I remember all schools had to have a g and t policy, and there was a national organisation set up for it which ran summer schools and got information out about other opportunities etc.

these days (I am retired now) a lot of the focus is on finding and developing students who are gifted and talented at stem. There’s a lot of money going into maths circles and the like.

realistically the current government do not consider the classics, music and foreign languages high priorities within education - I believe the scheme to support state schools in offering Latin got cut recently.

the main focus is improving maths and English more generally and after that stem.

Denim4ever · 08/01/2026 18:57

Octavia64 · 08/01/2026 18:45

To be fair hills road sixth form college (the Cambridge state “school” I presume you are referring to) is sixth form only, and takes a massive number of students who were previously at private school.

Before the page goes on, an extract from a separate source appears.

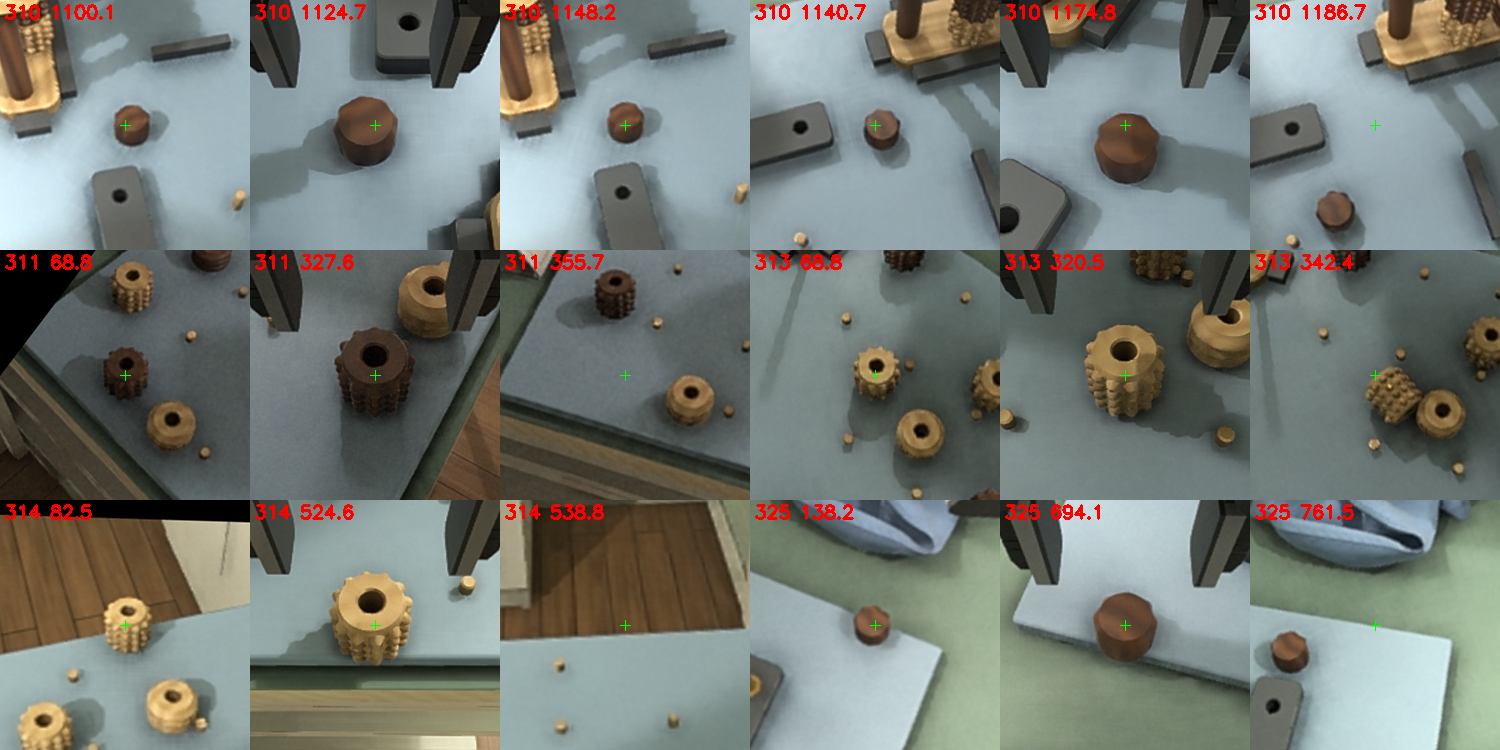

it’s well known it’s a good way to have a “state” school university application.

What you say is true. The point addressed in the second paragraph of my original message is not about that though. I just mused on whether the Trinity Hall Admissions Tutor has his kids going there if he has any.

Marchesman · 08/01/2026 19:00

@HundredMilesAnHour

There is no significant difference in Oxbridge admission rates from private schools and the top performing quintile of comprehensive schools. But pupils in the top quintile of comprehensive schools are about 25 times more likely to get into Oxford or Cambridge than those in the bottom quintile.

The playing field is tilted within the state sector, largely geographically.